Так я размышлял в своем укрытии и вдруг услышал звук льющегося в чашку кофе, а через секунду то, что Дрексдейл Йитс назвал бы звоном металла, – я потрясение осознал, что Полина, не в силах дольше противостоять соблазну подноса с завтраком, налила себе дымящегося кофе и принялась за копчушки. Никаких сомнений не оставалось: информация Дживса была верна, аромат копченой лососины осенял меня, как благословение, я с такой силой сжимал кулаки, что суставы от напряжения побелели. Она откусывала кусок за куском, каждый раз пронзая меня точно ножом.
Странное действие оказывает на человека голод. Никто не знает, что мы способны выкинуть, когда он начнет нас терзать. Дайте самому уравновешенному человеку хорошенько проголодаться, и от его уравновешенности не останется и следа. Именно так случилось сейчас со мной. Ведь ясно же, что разумнее всего мне было сидеть тише воды ниже травы в своем укрытии и дожидаться, пока все эти Стоукеры и иже с ними иссякнут, и, конечно, этой тактике я стал бы следовать в более спокойном состоянии духа. Но аромат копченой лососины и сознание, что она сейчас тает, как снег на горных вершинах, а скоро и тостов ни одного не останется, оказались сильнее меня. Я взвился над столом, точно пескарь на крючке.

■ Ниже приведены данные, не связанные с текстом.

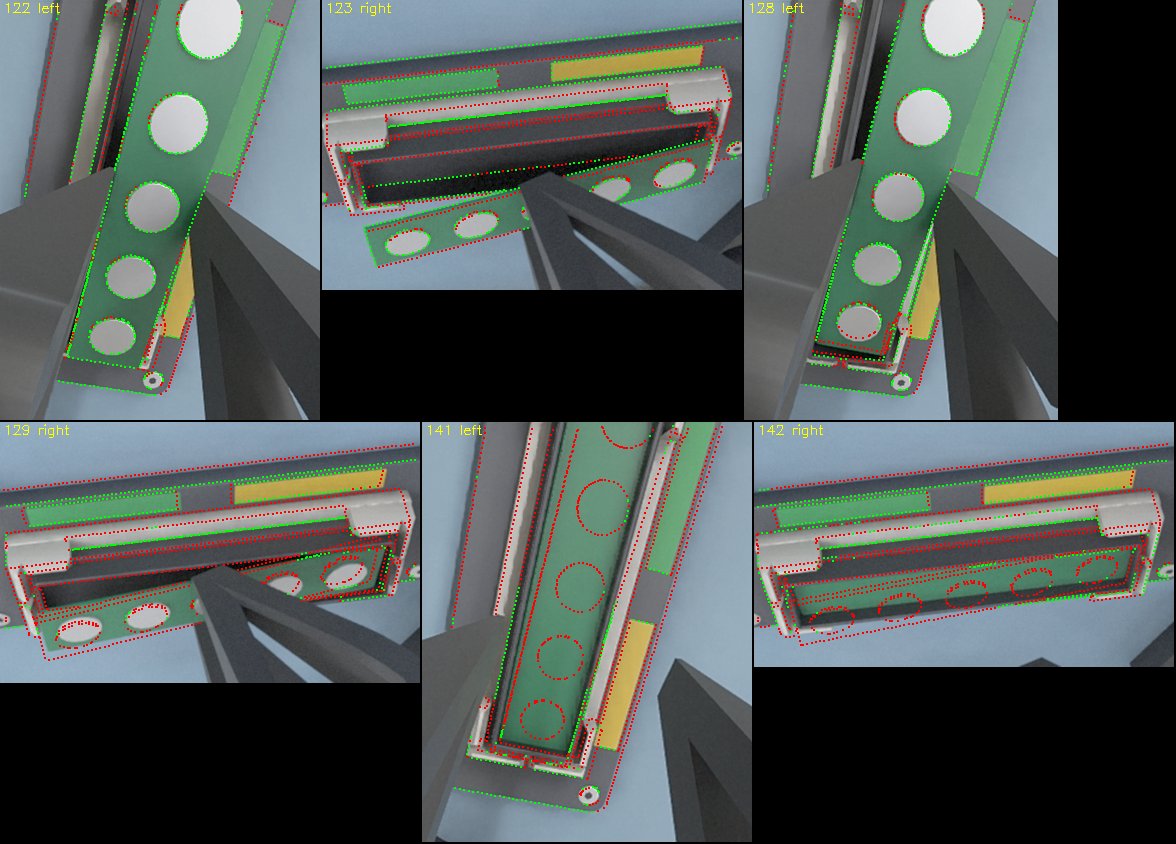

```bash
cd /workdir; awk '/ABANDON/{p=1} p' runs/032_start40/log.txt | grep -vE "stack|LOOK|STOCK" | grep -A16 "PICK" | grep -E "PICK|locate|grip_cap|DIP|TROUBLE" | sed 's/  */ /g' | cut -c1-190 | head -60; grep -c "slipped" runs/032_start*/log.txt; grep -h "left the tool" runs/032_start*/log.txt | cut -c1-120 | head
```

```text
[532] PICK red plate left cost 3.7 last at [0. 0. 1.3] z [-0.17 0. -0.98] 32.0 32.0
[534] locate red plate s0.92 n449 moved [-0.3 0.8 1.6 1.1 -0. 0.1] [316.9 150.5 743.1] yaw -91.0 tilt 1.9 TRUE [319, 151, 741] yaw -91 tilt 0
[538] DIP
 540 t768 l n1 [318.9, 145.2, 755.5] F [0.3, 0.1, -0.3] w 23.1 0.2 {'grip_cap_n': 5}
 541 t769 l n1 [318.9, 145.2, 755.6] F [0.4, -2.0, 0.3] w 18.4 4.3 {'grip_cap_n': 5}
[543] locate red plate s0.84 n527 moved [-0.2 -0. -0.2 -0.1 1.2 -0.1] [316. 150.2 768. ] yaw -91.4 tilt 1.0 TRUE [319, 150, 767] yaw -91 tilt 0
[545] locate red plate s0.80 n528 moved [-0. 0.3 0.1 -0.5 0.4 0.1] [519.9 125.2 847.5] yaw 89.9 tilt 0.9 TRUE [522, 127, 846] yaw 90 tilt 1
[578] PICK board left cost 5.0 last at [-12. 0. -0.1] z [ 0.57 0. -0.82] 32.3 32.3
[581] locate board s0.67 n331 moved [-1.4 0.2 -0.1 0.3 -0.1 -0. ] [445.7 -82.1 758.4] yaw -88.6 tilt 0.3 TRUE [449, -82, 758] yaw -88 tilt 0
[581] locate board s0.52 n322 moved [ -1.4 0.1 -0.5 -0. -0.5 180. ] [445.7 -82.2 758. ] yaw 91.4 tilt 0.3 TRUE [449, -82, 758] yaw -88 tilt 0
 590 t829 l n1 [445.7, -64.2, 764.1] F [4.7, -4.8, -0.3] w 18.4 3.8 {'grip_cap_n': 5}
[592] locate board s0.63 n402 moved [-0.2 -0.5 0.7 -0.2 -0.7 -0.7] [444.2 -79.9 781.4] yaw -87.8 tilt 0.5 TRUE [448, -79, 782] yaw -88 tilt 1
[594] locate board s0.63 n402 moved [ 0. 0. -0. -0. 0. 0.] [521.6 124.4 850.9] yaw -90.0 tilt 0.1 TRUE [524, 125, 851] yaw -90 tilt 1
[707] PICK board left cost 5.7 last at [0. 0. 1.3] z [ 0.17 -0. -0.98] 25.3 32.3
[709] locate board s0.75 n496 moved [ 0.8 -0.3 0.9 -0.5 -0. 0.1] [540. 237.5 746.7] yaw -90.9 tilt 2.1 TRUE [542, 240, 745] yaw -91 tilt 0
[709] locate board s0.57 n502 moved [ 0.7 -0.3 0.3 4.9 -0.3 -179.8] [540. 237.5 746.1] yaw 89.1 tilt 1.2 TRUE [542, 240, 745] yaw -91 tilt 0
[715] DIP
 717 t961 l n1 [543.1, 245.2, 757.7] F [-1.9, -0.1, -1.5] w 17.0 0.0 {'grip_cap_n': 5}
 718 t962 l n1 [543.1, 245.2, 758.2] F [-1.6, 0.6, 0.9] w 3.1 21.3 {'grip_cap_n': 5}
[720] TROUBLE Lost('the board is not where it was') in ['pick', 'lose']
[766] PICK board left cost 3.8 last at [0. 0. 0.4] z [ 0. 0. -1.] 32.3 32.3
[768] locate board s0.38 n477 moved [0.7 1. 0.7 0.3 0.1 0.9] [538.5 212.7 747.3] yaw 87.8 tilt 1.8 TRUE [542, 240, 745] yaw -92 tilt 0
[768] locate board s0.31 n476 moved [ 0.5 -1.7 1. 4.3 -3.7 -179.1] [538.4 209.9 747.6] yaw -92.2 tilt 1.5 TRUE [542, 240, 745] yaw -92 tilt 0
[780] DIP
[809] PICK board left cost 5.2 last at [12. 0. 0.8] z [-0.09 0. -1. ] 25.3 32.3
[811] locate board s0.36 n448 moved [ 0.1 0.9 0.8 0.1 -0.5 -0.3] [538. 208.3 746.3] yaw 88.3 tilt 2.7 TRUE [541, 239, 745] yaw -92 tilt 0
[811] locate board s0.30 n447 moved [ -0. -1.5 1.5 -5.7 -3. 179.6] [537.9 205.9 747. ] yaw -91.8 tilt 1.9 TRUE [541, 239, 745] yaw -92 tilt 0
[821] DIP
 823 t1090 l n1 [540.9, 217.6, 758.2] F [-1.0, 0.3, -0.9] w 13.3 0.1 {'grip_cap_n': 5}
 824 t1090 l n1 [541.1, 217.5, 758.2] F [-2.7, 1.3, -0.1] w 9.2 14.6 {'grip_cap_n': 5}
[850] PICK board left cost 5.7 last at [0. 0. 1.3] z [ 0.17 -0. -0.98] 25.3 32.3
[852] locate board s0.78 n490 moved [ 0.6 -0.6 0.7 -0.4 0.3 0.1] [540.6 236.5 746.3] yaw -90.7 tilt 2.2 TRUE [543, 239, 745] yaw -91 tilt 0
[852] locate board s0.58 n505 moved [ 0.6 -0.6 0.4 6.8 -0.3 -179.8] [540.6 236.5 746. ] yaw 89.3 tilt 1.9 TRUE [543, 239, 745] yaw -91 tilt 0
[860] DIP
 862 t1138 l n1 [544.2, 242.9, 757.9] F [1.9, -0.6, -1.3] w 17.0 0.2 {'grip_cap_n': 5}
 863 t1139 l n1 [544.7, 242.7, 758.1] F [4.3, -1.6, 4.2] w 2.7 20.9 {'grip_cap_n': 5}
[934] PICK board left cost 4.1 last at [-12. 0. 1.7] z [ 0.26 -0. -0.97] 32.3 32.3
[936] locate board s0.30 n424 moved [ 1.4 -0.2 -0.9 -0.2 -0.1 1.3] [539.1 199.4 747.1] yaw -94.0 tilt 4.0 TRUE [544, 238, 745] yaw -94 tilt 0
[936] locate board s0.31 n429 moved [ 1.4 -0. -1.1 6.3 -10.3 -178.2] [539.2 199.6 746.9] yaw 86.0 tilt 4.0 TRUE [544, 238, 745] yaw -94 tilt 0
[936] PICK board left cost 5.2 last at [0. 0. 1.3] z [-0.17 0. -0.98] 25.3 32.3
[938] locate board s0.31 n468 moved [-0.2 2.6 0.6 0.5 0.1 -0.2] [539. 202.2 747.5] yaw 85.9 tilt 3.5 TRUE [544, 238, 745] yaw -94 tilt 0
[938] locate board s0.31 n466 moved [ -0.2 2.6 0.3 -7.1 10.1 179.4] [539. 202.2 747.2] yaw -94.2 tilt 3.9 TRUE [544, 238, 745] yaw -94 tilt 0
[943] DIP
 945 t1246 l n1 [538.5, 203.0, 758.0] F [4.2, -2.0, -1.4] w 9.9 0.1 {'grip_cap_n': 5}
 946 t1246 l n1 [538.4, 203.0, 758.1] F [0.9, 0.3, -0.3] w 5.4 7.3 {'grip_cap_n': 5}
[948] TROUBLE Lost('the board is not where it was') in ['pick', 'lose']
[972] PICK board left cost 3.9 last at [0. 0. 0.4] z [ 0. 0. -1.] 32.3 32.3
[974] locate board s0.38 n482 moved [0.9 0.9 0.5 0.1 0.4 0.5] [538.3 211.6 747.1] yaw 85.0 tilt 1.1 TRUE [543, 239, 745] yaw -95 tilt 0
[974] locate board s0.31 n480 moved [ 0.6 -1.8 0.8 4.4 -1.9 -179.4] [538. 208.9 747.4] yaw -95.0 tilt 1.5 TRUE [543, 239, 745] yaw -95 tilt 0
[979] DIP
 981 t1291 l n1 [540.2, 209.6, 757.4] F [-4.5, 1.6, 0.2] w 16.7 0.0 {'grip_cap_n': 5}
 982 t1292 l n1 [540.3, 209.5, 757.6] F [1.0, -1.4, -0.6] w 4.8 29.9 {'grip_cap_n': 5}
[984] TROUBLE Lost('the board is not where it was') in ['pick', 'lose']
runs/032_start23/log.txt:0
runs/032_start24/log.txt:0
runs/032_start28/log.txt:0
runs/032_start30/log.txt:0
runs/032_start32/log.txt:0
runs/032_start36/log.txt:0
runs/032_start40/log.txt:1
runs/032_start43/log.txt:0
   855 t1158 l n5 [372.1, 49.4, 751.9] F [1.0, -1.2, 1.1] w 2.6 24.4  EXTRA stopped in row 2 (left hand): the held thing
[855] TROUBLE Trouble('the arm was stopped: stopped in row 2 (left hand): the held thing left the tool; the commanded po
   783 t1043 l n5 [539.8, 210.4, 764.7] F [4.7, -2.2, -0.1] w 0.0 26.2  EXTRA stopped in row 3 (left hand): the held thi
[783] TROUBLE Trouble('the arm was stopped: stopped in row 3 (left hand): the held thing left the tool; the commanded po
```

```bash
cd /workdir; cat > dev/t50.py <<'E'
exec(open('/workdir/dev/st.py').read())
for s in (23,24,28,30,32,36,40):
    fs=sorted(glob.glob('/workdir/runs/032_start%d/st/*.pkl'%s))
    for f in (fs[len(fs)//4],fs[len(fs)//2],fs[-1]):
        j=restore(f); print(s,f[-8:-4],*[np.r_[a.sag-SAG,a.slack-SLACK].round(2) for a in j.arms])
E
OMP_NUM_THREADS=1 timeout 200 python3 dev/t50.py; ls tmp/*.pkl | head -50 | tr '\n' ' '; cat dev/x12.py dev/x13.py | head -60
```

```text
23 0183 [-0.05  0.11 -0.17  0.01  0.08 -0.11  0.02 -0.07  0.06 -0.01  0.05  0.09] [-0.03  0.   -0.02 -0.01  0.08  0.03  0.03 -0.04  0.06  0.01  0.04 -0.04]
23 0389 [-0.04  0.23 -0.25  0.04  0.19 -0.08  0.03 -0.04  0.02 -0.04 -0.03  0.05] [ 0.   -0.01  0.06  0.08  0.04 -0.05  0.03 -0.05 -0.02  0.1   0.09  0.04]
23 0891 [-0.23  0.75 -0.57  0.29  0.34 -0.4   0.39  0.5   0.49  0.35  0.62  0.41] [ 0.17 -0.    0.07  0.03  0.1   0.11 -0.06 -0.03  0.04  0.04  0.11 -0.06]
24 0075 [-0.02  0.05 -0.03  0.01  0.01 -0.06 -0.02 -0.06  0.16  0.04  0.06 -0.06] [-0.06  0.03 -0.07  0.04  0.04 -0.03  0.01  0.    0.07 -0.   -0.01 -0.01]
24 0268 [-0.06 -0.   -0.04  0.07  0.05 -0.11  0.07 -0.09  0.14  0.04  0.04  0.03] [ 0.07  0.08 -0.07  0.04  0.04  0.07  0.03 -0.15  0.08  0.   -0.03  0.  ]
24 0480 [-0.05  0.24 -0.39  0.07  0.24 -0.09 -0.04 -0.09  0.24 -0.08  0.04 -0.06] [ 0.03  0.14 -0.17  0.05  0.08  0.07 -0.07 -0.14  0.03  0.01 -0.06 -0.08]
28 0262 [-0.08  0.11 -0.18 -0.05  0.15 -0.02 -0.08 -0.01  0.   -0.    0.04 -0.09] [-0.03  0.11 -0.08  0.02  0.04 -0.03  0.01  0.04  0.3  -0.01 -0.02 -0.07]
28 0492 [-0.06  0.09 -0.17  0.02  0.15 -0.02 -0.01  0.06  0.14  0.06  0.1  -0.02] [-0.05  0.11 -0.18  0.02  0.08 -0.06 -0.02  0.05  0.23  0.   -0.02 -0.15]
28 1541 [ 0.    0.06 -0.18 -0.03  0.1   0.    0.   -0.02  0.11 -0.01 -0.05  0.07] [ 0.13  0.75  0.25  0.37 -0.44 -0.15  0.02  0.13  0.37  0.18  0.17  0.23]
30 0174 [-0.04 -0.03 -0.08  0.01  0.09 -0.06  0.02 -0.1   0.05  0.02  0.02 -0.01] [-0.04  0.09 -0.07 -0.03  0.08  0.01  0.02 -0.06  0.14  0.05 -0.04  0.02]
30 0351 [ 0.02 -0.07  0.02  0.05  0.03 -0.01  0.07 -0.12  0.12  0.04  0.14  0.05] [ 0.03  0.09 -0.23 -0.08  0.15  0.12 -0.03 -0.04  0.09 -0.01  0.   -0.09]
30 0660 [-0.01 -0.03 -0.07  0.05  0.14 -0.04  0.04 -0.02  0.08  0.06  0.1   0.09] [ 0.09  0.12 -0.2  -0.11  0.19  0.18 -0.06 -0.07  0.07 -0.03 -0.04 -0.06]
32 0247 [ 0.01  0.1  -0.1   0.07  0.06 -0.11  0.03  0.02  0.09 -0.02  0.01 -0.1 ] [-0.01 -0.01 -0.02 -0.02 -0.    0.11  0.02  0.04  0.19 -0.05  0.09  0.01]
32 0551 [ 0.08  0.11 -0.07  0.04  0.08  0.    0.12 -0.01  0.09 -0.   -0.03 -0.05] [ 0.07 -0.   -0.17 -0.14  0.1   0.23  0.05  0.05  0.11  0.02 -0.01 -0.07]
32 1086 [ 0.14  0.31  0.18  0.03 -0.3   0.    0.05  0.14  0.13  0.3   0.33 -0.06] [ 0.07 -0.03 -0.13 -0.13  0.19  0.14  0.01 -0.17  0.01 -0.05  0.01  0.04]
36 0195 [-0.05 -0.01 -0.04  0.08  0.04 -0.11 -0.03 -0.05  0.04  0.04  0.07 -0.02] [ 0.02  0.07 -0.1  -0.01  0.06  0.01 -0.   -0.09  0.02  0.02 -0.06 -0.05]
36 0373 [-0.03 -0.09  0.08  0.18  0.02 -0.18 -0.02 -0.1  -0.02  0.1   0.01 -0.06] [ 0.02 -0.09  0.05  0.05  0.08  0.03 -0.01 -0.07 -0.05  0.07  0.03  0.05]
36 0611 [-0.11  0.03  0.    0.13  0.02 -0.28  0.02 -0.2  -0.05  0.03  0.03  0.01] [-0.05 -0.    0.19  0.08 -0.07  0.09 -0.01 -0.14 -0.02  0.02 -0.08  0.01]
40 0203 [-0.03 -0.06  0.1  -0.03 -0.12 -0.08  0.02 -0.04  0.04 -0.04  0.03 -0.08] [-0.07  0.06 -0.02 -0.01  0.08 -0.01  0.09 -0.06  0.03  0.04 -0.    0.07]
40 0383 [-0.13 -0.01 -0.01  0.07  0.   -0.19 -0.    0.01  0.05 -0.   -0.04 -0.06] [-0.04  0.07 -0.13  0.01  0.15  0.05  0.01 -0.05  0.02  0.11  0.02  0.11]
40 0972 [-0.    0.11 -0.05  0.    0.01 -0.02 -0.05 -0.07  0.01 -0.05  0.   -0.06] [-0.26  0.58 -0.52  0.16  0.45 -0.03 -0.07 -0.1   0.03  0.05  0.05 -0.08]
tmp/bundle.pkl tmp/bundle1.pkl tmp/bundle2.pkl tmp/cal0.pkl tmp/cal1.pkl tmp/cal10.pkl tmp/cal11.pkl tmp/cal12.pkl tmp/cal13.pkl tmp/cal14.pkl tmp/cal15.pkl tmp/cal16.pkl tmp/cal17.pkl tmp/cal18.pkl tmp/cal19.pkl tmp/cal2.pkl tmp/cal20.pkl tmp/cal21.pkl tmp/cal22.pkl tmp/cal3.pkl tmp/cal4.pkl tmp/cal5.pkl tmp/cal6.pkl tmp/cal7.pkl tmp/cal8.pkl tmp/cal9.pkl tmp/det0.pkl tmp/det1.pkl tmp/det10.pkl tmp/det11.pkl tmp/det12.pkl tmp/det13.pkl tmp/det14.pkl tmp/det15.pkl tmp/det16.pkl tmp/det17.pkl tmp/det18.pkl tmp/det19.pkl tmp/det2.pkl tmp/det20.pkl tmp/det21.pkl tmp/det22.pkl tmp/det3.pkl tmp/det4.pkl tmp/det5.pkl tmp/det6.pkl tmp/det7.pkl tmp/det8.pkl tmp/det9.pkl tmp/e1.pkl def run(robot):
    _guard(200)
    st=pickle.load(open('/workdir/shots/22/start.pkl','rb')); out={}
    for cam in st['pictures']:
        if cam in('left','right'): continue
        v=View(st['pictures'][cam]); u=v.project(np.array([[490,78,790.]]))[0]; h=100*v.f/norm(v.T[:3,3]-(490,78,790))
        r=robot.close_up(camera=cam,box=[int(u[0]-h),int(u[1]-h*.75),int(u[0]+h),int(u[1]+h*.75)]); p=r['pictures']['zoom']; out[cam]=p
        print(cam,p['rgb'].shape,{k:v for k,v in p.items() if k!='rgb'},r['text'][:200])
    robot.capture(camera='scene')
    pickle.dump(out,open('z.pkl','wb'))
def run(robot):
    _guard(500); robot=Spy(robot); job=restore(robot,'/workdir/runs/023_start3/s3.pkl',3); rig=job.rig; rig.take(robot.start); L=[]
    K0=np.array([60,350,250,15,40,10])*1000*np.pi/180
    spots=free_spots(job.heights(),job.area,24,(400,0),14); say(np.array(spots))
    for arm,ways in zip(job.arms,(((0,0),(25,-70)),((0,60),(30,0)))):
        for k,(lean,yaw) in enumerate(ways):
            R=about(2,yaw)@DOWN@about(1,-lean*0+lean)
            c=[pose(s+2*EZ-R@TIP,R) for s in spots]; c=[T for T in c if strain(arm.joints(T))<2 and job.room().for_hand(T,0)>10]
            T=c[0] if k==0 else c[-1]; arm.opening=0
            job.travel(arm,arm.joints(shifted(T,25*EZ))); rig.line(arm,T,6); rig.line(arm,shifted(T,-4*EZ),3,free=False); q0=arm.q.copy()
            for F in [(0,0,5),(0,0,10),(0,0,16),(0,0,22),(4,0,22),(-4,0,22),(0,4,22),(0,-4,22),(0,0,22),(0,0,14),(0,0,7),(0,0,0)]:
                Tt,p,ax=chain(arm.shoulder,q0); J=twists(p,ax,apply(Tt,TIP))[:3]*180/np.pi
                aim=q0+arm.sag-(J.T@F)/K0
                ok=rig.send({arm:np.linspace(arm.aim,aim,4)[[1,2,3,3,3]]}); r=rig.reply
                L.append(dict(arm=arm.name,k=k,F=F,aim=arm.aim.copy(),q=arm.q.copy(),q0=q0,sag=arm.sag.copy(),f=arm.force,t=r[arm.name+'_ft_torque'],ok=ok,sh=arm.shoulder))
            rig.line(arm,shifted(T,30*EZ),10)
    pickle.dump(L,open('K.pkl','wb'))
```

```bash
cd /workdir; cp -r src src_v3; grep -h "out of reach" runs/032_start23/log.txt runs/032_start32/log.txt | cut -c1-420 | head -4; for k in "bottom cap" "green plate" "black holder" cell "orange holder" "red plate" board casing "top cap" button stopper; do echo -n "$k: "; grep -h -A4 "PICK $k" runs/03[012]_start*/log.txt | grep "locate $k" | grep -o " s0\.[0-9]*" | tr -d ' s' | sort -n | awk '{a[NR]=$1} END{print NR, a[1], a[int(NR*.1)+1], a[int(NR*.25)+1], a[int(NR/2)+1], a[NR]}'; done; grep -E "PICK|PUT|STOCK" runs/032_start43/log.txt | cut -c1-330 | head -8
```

– Привет! – сказал я, и, признаюсь, прозвучало это приветствие довольно жалобно.
Ну почему жизненный опыт ничему нас не учит, как это объяснить? Ведь видел же я, в каких конвульсиях билась при моем неожиданном появлении судомойка, как подскочил в воздух чуть не на фут старина Чаффи, как дрожал в момент встречи со мной сэр Родерик Глоссоп, и все равно я так же внезапно возник и перед ней.
И она точно так же испугалась, как все. Нет, не как все, гораздо сильнее. Полина Стоукер в этот миг как раз жевала кусок копченого лосося, и только это обстоятельство помешало в данном конкретном случае немедленному проявлению ее чувств, поэтому секунду-полторы я видел лишь два выпученных от ужаса глаза. Потом копченое препятствие исчезло, и меня оглушил истошный, леденящий душу визг, ничего подобного мне в жизни не доводилось слышать.
В тот же самый миг дверь отворилась, и на пороге появился пятый барон Чаффнел. Он молнией сверкнул к ней и заключил в объятия, она такой же молнией сверкнула к нему и заключилась в его объятия.
Даже если бы они месяцами репетировали эту сцену, она не получилась бы такой убедительной.